Gary Schmidt has had something of a peripatetic musical career. Growing up in south St. Louis County, he played in pop-punk and grindcore bands before shipping off to college. While enrolled at Southeast Missouri State in Cape Girardeau, he jammed off and on with a bassist and drummer that would later form the local band Lightrider. Grad school in Kentucky was focused on working toward his master's in social work, but while there, he crossed paths with the Cincinnati-based indie band Pomegranates, and that relationship would prove crucial to his future endeavors.
Schmidt is feeling settled, at least for now: He has recently moved to Dogtown and continues to play guitar in Lightrider, which he describes as "more on the emo side of things, with a little of that post-rock vibe, more open and ambient and spacey." He plays alongside his old SEMO pals Tim Schrieber and Jesse Kemling, but he notes his role is more supporting than guiding: "For the first two years of me playing music in St. Louis, I had to put my own style of music on the back burner."
That has begun to shift with the recent release of a promising three-song EP from his project Macaroon Afterparty, which pairs his sweetly sung lines with well-crafted and smartly produced indie rock. Opening track "Feel Right" has just enough reverb to make the guitar plucks ring out and enough swirling ambience to tread the line between euphoria and unease. Schmidt's delicate, layered vocals serve as the song's emotional and harmonic ballast.
To make the EP, titled Pastry Police, Schmidt relied on his friendship with the guys in Pomegranates and decamped to Ohio to work on the recordings. "The drummer Jake [Merritt] put together a studio, Sabbath Recording, and he had a band he wanted me to work with," Schmidt says. "I wrote most of everything, and they brought it to life. He brought the most out of these songs."
His trips to Ohio brought out the bright and muted colors in his songs, but it was a cheekily named paint swatch that gave his project its name. "I was looking through a color palette and found one called Macaroon Party," he recalls. As band names go, though, he found it "a little too sleek."
"The music sounded more like an after-party to me," Schmidt says.
Let's get a delicious bit of nomenclature out of the way: A macaron is a delicate, sandwich-like confection that is often pastel-colored and usually found at high teas or bridal parties; a macaroon is a coconut-based cookie, much more roughly hewn than its dainty French counterpart.

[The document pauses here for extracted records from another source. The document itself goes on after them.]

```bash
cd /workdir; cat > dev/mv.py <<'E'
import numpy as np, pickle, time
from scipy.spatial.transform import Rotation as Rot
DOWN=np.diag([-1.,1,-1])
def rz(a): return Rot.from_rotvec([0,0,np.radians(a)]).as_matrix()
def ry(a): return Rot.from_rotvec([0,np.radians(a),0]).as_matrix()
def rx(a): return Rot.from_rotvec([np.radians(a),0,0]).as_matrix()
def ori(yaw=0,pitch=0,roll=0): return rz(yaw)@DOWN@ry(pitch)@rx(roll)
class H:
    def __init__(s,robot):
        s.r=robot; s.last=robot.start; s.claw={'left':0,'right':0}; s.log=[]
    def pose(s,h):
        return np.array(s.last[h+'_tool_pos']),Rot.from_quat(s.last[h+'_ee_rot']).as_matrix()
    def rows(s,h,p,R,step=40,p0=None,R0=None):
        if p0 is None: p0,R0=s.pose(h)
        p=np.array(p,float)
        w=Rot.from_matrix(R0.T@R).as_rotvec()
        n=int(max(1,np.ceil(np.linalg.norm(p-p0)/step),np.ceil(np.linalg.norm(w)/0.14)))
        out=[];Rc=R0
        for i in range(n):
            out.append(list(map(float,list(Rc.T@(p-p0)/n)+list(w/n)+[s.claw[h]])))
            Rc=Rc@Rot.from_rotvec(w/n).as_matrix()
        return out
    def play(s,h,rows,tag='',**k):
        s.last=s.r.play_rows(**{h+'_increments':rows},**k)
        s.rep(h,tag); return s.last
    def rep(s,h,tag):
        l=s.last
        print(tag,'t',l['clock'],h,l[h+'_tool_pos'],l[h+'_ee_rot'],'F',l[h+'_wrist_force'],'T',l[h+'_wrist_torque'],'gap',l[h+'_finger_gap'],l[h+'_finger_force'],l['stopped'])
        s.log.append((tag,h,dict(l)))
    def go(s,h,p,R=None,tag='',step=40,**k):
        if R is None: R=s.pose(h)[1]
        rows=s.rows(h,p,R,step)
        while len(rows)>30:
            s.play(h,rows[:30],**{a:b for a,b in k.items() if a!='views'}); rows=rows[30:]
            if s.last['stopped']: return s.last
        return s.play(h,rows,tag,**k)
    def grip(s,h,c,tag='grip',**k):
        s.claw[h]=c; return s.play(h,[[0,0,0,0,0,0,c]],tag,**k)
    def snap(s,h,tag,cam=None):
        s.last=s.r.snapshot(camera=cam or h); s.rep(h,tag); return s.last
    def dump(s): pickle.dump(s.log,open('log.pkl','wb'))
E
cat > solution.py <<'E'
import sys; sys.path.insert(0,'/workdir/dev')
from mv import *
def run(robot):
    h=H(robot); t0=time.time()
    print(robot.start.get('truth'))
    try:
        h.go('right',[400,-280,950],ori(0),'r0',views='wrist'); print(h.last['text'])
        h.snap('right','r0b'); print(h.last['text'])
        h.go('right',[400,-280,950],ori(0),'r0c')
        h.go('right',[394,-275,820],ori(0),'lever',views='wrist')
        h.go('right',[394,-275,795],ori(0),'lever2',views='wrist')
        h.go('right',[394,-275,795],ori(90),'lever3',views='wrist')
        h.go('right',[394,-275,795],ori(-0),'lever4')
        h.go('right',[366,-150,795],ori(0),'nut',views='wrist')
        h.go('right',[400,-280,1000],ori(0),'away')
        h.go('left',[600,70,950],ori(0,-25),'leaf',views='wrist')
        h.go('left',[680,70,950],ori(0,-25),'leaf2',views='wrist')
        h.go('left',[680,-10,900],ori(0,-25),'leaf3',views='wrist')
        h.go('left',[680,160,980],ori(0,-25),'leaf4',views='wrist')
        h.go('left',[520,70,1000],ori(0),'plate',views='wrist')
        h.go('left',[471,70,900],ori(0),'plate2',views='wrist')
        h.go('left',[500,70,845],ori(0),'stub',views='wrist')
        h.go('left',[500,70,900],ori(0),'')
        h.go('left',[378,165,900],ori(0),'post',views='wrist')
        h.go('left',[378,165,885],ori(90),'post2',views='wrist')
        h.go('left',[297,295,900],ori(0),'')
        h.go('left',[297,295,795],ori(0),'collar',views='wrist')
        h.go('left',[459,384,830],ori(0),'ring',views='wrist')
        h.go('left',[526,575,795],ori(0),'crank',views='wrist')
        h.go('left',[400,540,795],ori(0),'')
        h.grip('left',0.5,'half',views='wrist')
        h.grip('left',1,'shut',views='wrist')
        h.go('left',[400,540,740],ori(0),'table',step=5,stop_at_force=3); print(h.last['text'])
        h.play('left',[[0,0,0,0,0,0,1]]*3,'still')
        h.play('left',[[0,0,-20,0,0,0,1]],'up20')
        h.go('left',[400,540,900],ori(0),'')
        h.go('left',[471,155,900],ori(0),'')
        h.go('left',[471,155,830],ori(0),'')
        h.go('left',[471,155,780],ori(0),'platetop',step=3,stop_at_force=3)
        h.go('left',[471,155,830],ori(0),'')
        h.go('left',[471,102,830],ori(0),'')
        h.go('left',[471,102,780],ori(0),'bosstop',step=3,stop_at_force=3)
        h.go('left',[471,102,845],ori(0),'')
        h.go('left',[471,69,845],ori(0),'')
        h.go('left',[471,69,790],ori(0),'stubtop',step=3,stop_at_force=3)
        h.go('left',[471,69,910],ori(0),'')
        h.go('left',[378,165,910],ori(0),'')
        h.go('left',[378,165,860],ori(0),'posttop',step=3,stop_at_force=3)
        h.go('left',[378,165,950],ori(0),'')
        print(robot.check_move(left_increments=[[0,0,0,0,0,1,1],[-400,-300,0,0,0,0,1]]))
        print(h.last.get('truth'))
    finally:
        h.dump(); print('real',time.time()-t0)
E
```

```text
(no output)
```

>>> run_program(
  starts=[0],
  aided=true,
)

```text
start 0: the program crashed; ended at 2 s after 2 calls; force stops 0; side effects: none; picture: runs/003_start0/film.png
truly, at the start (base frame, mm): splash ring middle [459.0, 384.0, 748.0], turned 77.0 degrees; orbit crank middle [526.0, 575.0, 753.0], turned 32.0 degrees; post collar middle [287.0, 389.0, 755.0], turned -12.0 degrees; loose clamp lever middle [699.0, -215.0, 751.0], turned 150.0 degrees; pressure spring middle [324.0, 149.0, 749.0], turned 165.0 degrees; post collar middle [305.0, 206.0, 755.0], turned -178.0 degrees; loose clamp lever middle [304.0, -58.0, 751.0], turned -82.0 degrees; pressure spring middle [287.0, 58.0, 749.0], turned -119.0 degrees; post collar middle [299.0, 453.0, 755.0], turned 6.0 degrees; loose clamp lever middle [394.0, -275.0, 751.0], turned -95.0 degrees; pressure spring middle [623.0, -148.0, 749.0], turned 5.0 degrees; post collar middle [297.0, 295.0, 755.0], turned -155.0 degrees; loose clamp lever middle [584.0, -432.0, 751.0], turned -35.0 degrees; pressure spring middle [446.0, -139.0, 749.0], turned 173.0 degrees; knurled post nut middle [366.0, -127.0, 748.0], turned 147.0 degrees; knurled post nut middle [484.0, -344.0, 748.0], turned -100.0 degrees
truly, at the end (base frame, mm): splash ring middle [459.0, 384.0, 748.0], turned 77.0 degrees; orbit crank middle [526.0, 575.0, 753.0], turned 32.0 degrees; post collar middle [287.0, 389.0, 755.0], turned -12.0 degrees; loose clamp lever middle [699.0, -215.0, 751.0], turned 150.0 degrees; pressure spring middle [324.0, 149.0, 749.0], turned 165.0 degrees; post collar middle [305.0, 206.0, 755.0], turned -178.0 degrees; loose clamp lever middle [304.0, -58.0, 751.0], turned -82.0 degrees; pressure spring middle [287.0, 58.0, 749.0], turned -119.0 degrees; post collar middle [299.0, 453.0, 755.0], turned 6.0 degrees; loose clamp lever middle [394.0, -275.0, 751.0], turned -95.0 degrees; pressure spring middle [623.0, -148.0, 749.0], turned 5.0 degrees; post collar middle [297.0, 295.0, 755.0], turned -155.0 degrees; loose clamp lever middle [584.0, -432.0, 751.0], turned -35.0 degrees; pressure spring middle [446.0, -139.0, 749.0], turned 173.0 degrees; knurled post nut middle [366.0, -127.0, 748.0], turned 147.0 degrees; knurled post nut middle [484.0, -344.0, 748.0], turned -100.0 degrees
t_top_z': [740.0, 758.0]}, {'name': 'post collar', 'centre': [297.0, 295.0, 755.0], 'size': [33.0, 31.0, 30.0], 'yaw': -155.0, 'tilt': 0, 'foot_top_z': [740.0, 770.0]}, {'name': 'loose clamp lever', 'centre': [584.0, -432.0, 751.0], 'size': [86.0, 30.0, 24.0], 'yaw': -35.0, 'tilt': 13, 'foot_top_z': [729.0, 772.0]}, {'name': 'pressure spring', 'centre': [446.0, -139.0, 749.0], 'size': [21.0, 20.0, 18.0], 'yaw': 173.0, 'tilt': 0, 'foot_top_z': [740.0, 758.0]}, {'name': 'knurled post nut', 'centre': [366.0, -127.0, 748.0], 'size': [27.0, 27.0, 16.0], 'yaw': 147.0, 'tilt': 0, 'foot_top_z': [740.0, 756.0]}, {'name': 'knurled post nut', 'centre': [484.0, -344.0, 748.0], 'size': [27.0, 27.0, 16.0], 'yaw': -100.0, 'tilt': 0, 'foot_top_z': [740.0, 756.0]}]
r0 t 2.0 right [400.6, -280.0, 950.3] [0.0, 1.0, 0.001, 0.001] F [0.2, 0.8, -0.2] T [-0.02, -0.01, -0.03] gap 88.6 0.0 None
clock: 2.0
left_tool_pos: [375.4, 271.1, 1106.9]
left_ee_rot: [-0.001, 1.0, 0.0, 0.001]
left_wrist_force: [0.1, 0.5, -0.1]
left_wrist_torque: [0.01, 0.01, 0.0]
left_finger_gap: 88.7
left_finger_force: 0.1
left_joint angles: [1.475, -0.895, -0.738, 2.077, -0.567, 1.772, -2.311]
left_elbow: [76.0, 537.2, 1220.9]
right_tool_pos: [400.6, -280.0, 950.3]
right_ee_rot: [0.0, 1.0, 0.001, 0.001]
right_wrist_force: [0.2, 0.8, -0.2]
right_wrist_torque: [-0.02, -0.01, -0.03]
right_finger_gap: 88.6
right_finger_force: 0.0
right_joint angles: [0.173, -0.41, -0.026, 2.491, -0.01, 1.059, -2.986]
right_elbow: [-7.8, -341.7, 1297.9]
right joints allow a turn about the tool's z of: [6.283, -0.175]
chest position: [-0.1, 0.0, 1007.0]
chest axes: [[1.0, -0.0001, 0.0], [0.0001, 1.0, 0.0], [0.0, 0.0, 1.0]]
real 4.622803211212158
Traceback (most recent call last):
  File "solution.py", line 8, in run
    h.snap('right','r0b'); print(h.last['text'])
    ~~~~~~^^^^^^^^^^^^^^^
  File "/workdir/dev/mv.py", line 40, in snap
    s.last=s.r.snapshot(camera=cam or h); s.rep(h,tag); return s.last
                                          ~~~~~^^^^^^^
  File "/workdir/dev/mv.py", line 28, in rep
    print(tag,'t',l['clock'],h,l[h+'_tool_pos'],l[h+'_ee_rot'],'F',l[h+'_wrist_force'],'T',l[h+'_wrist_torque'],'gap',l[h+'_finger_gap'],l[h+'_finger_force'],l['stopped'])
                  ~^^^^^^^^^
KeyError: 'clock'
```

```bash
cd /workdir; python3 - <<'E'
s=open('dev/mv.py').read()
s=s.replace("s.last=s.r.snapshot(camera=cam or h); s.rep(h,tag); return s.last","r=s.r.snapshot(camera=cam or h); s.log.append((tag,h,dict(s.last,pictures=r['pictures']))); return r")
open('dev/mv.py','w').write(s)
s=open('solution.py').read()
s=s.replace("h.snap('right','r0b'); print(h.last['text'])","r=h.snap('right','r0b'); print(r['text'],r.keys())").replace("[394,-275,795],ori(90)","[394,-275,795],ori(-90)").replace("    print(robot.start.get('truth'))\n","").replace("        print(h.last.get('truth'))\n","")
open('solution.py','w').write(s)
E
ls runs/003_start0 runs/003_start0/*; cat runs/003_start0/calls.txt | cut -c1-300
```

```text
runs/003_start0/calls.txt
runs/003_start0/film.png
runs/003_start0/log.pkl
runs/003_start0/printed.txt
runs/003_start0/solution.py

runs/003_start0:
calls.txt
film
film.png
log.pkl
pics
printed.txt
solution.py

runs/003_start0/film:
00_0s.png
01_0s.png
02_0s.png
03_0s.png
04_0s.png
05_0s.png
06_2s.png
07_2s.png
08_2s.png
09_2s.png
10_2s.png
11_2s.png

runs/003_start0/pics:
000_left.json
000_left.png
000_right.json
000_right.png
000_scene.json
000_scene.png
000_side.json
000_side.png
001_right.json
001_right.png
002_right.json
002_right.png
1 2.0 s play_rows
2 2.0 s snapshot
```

Even at this early stage in his musical career, Schmidt has had to defend the name of the project and the cookie-based confusion (which is exacerbated somewhat by using a tray of the colorful macarons as the album artwork). After releasing lead single "Feel Right," an internet commenter was quick to school Schmidt on the monumental difference that the second "o" in "macaroon" can make.
"That's part of why I named it Pastry Police," Schmidt says. "I think that kind of clears it up that there's a discrepancy there."
Schmidt notes that these three introductory songs each strike a different pose; they are connected by his voice and delivery but stake out distinct sonic territory, from moody ballads to more propulsive pop.
"Each song, I was listening to different music and feeling different things," he continues. "It was an introspective and turbulent time, and I'm glad I have a record of that. It was the external product of all these changing parts."
A therapist by trade, Schmidt says that the songs are personal without being diaristic. A few ruminate on love and loss, and the songwriting process caused him to "look inward at what mattered to me most."
"I talk in therapy a lot about how people need an outlet for their emotions, and I had to practice what I preach."
While Pastry Police is out now and available on streaming platforms, Schmidt is still in the early stages of putting a live band together. So far he has enlisted Justin Mills, the local amplifier builder behind Mills Custom Amps, to play in an eventual live band.
Mills says he was a fan of Schmidt's through his work in Lightrider as well as his songwriting. "When I heard Macaroon Afterparty's styling a dreamy groove based around a more pop sensibility, I was really excited to see how Gary would sculpt that sound," Mills says.
Schmidt has also linked up with a few other local musicians to collaborate on his own material, including Foxing's Eric Hudson, who contributed to what Schmidt describes as a "more synthetic" pop song that should be out this winter.
"I'm definitely looking for more collaborators to be a part of this process," Schmidt says. "I am looking to build and be a part of this greater musical community."